3 MARKETS: BRENT CRUDE, S&P 500, EUR/USD

Brent crude breaks to the upside

Geopolitics has been front and centre this week with brinkmanship between the US and Iran, alongside the American military build-up in the Med and Middle East. Comments from President Trump at the end of last week, saying that regime change would be best for Iran, has obviously underpinned support for Brent. Trump suggests Iran now has 10 days to reach a nuclear agreement. Betting markets put a 51% probability of a military strike by March 15. Currently, the huge massing of US military hardware makes it increasingly hard to find a path to de-escalation. The question now seems to be how long will action take and what the goal of the US is. A short and limited campaign like we saw in June 2025 could see an initial spike in oil prices retrace.

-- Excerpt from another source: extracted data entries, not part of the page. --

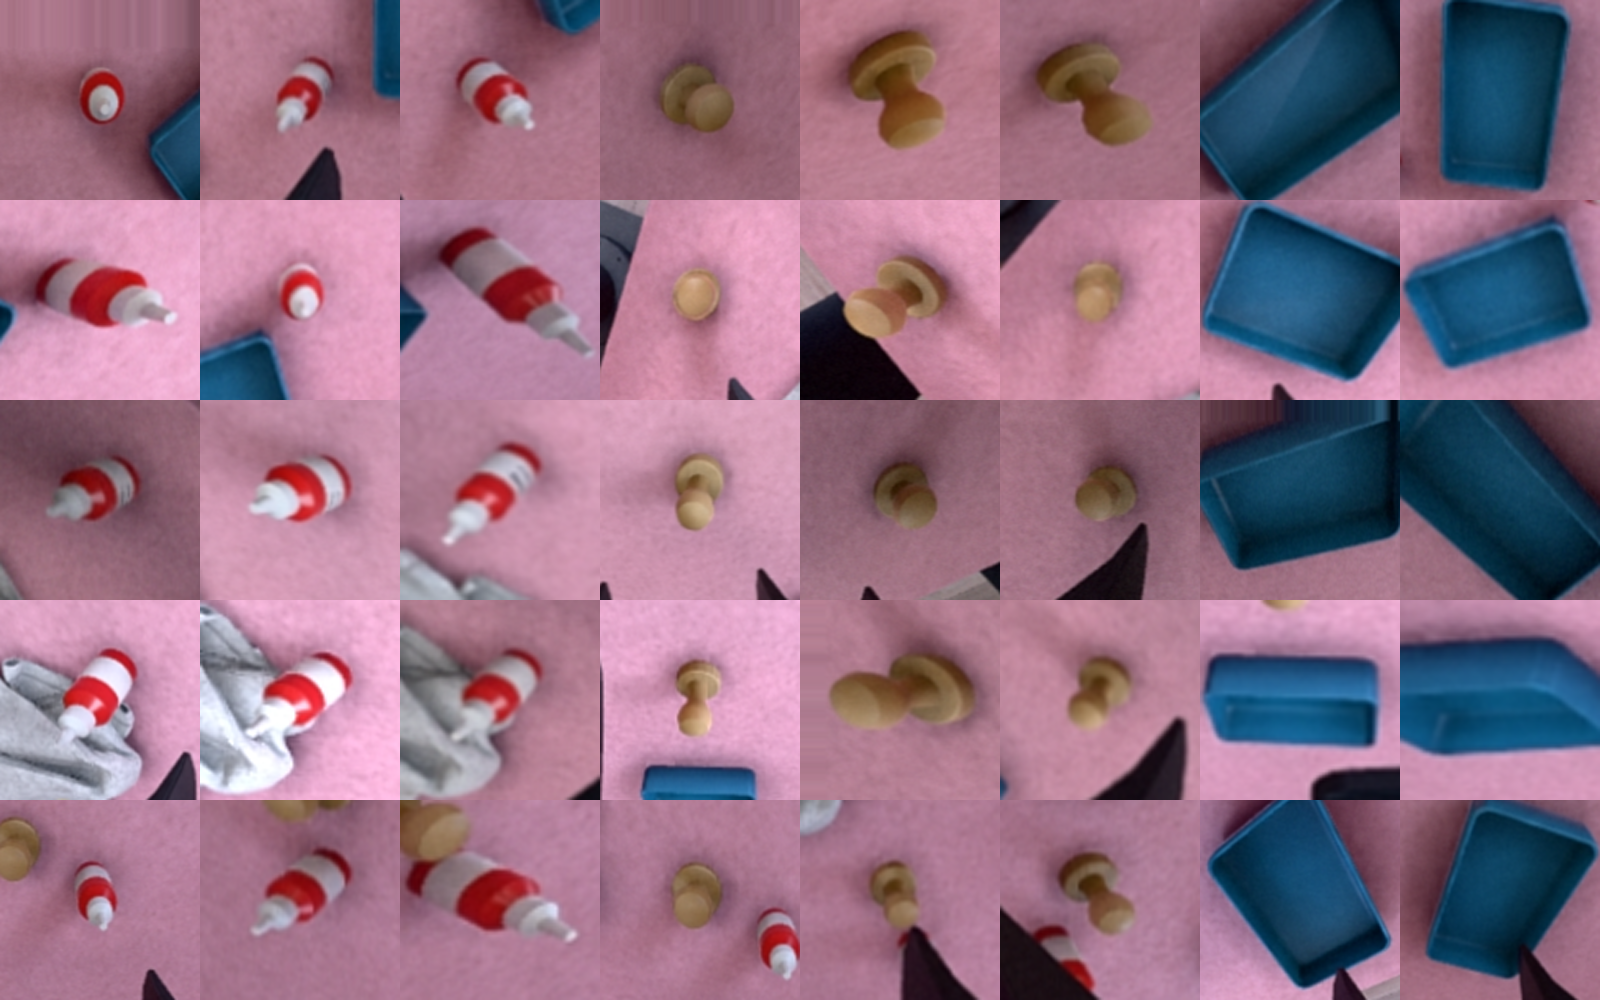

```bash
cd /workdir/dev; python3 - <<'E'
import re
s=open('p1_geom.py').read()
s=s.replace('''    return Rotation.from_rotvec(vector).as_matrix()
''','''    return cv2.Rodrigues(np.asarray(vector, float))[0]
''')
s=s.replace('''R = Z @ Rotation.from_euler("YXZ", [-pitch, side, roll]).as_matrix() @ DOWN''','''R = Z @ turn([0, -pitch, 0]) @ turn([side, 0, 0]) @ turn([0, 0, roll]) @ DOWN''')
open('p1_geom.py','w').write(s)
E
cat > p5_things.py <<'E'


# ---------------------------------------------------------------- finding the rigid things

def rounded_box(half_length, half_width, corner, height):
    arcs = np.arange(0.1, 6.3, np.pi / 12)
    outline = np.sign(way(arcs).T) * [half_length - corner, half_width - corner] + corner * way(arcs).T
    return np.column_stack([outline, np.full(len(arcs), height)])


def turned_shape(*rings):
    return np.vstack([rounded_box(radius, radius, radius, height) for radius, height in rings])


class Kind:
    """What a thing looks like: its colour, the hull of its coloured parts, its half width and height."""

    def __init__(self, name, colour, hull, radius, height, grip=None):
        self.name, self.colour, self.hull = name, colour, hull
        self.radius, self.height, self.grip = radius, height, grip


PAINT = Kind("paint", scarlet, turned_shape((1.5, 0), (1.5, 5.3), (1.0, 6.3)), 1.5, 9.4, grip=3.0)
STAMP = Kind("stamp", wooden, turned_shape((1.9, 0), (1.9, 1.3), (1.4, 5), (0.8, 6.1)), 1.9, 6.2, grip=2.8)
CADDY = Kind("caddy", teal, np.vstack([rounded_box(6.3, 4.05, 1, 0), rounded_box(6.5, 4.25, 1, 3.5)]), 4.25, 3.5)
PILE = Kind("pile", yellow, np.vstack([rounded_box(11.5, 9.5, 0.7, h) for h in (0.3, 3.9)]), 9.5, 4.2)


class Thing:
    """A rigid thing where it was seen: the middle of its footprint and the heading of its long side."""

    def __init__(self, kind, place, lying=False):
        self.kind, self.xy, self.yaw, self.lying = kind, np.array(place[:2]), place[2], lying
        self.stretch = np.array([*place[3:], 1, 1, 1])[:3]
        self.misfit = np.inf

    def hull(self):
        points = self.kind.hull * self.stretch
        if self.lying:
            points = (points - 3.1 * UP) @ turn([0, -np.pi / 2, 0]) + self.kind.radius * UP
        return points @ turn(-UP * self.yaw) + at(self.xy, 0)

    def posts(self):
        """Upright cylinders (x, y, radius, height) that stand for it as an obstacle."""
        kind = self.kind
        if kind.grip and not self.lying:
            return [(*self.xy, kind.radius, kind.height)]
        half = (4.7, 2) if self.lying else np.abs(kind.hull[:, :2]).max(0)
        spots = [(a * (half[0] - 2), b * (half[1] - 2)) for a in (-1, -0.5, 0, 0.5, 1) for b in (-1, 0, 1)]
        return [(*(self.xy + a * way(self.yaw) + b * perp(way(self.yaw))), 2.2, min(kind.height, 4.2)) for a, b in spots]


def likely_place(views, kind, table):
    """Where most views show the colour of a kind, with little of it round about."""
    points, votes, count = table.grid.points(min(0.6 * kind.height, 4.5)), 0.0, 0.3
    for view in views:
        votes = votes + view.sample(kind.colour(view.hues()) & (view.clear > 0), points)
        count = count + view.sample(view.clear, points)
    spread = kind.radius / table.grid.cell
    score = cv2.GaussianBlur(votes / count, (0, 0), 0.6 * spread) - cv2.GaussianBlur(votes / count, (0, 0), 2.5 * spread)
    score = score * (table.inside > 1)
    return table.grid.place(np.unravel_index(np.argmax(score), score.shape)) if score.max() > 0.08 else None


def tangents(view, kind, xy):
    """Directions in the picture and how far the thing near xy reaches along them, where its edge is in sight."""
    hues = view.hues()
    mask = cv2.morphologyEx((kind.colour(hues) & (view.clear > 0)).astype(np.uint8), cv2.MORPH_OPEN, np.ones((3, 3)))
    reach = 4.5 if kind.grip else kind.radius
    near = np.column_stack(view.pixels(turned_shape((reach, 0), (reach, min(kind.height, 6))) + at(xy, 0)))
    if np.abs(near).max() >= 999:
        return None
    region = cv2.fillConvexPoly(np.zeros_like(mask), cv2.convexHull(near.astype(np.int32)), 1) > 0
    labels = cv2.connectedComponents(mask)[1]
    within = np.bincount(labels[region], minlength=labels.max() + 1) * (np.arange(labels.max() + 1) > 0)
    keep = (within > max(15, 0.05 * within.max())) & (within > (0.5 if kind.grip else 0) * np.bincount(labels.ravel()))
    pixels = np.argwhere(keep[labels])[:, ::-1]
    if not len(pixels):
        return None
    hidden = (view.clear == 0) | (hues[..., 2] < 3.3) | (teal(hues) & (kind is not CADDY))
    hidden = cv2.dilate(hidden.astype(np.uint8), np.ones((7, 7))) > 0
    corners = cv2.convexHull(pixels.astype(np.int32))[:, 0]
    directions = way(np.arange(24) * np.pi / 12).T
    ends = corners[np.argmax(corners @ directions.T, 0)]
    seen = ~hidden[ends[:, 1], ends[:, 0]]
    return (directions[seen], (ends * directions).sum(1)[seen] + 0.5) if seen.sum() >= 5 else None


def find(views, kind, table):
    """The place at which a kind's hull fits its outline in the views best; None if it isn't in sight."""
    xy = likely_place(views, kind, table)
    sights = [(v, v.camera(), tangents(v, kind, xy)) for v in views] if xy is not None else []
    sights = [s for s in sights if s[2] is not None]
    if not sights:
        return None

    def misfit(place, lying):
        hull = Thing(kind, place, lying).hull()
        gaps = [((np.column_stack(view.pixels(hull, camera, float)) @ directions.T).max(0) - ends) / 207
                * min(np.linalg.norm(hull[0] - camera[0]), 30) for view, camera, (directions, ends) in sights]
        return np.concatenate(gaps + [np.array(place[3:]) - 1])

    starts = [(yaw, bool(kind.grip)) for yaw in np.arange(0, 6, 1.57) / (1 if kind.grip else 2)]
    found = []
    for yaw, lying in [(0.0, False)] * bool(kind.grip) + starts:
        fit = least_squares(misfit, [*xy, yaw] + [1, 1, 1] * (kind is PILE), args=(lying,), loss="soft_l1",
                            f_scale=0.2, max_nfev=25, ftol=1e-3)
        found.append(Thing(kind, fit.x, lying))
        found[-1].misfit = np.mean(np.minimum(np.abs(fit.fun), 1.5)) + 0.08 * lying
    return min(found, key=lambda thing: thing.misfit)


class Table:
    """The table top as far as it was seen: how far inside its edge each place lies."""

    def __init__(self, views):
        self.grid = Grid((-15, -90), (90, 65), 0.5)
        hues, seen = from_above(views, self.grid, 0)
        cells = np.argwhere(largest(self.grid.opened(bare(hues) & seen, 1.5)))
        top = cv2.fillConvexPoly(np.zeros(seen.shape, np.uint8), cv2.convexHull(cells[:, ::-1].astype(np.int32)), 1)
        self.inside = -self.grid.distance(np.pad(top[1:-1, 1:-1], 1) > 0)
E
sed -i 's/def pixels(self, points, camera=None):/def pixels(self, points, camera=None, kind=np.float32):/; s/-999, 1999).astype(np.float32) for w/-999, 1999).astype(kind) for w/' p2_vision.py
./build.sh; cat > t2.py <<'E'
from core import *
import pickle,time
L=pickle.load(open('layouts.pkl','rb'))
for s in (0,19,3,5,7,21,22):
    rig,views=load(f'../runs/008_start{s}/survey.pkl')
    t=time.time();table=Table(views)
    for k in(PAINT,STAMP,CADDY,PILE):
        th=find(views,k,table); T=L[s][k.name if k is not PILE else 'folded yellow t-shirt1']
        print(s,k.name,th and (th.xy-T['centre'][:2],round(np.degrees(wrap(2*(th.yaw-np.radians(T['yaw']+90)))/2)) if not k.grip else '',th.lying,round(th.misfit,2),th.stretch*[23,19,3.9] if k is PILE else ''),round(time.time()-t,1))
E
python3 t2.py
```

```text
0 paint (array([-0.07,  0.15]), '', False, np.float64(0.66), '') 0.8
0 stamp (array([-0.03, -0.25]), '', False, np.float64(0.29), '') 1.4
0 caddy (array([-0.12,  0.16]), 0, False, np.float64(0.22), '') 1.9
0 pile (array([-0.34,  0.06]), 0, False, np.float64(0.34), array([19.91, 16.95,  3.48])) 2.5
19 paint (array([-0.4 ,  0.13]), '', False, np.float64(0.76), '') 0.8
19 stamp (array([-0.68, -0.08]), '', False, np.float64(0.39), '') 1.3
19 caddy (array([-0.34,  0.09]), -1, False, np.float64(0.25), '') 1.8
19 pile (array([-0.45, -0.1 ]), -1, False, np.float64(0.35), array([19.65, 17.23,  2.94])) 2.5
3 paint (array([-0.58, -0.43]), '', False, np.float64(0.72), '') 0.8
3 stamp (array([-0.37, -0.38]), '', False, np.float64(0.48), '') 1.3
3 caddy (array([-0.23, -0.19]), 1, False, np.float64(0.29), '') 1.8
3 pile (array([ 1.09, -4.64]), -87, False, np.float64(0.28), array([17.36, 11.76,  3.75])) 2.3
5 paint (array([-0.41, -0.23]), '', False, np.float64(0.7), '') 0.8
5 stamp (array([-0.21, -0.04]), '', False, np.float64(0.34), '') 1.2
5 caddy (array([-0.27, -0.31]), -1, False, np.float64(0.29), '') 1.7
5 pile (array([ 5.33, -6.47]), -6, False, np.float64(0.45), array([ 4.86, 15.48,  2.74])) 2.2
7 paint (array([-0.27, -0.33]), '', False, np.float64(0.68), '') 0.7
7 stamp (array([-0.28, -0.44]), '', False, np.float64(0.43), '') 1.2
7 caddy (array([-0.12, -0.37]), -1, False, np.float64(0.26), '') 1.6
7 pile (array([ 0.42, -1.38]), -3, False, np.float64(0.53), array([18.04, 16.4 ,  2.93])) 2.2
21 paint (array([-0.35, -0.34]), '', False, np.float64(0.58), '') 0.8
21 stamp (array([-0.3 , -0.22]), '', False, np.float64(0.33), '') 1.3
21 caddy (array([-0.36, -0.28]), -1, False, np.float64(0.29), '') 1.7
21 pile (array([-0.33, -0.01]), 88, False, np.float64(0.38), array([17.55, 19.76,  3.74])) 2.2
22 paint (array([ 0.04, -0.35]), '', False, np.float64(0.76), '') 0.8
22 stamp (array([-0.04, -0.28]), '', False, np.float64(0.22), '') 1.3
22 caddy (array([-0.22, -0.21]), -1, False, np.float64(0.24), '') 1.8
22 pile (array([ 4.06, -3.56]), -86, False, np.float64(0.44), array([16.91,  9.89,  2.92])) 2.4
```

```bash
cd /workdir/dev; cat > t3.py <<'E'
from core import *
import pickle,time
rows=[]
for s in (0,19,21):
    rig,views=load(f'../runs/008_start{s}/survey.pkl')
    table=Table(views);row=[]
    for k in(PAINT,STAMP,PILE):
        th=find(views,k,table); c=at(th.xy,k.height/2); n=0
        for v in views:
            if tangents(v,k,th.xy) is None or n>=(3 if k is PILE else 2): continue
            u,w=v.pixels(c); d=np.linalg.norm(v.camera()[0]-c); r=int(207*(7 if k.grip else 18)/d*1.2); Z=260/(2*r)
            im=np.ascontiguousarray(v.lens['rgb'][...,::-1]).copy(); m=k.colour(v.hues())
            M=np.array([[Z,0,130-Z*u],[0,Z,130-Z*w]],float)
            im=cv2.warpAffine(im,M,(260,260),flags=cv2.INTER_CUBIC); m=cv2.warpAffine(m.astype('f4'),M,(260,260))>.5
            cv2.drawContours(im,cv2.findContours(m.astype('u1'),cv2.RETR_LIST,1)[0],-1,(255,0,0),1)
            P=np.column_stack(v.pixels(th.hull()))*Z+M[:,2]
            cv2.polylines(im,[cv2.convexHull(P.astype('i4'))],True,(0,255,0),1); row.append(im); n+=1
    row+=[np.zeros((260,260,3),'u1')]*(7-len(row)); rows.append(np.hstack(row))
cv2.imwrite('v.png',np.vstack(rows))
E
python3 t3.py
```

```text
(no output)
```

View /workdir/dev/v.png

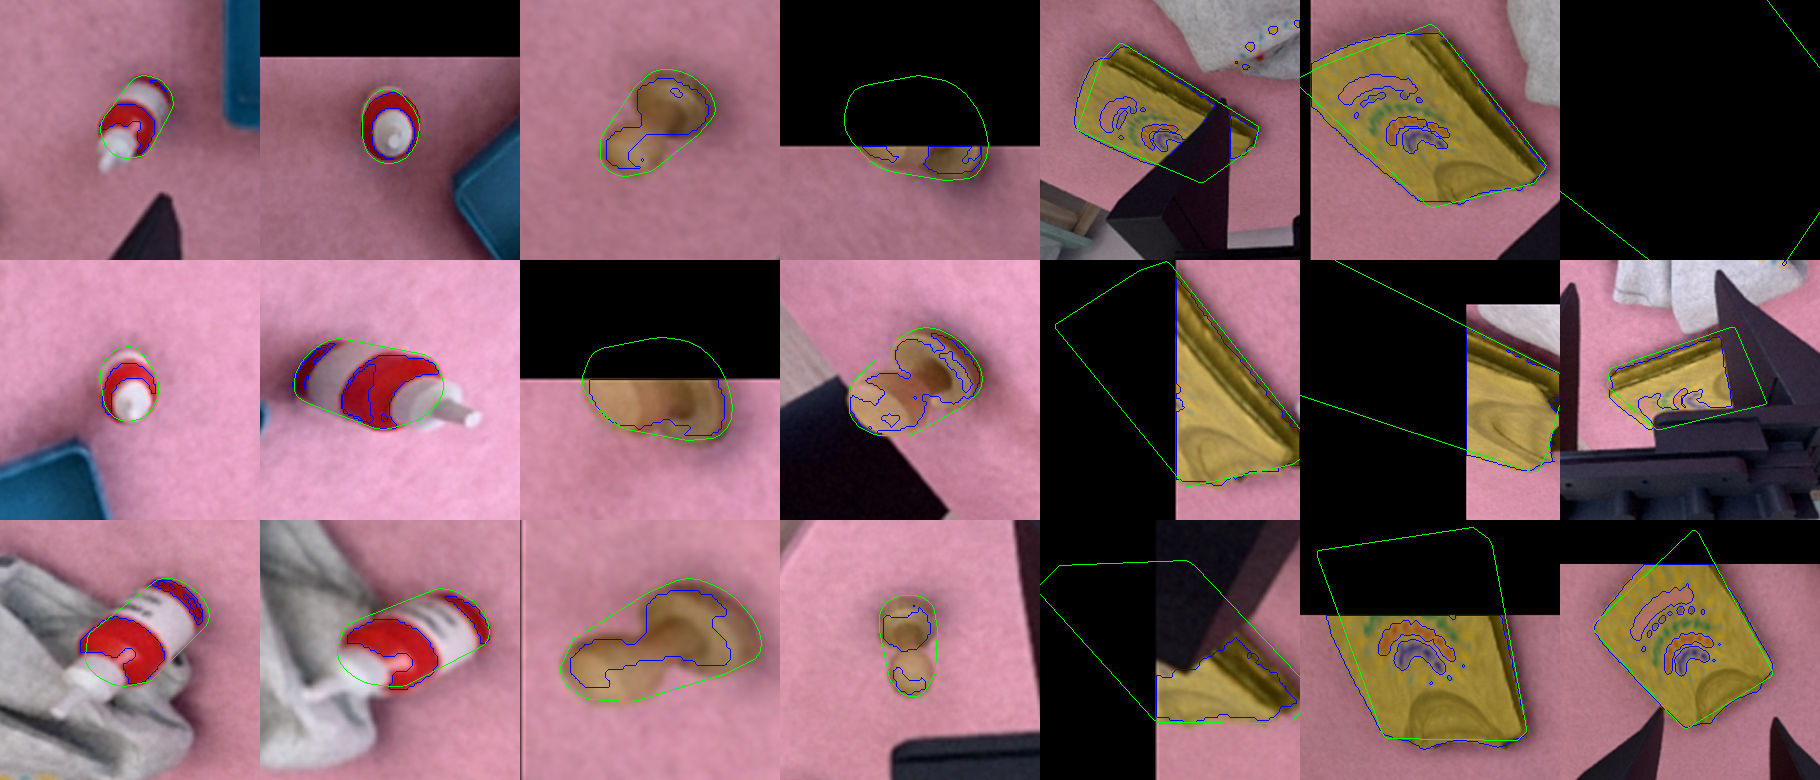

The flip side to this would be a tone which is more de-escalatory and should see the market start pricing in a smaller risk premium, which would allow more bearish oil fundamentals to take centre stage, driving prices lower. After consolidating around a major Fibonacci retracement level (38.2%) of last year’s high and low at $67.24, Brent has pushed higher above the midpoint of that move at $70. The late July top is $72.79 which tallies with the next major Fib (61.8%)

S&P 500 rangebound

The benchmark broad-based US index has been going nowhere this year and is virtually flat so far. In contrast the Dow Jones, less tech-heavy and full of more defensive stocks, has risen close to 3% while overseas indices like the FTSE 100, full of energy, healthcare and consumer staples stocks is up over 7% year-to-date. Tech has been the major drag, with initial rotation and the AI disruption trade taking centre stage. On the other side, utilities and real estate have risen 5% only in the last week. Consumer staples have surged 10% in the past month. Health care is up almost 20% in the past six months. But is this defensive comeback premature, as it is not supported by a big weakening macro backdrop. Instead, these “HALO” sectors as they have been called, have provided refuge for investors in the current catch-all AI market selling. Will there be some reversion for cyclicals when focus shifts back to fundamentals? Obvious major resistance sits around 7,000 while the 50-day simple moving average (SMA) is 6,894 and the first minor Fib level at 6,698.

EUR/USD clings to 50-day SMA

The euro is mid pack among its peers versus the dollar% month-to-dat., currently losing around 0.7%. Shifting geopolitical risks and rising oil prices have weighed on EUR sentiment and its terms of trade as an importer of crude. But the single currency remains supported by interest rate yield spreads that sit near multi-year highs. After hitting levels last seen in June 2021 at 1.2082 in a few weeks ago, prices found support at the 21-day SMA before rebounding, but finding resistance at the September 2025 spike top at 1.1918. The recent dip has seen prices fall to the 50-day SMA at 1.1770 as the daily RSI slides into bearish territory below 50. Bear targets include the 200-day SMA at 1.1646 which worked as good support in mid-January, and the 100-day just above at 1.1687.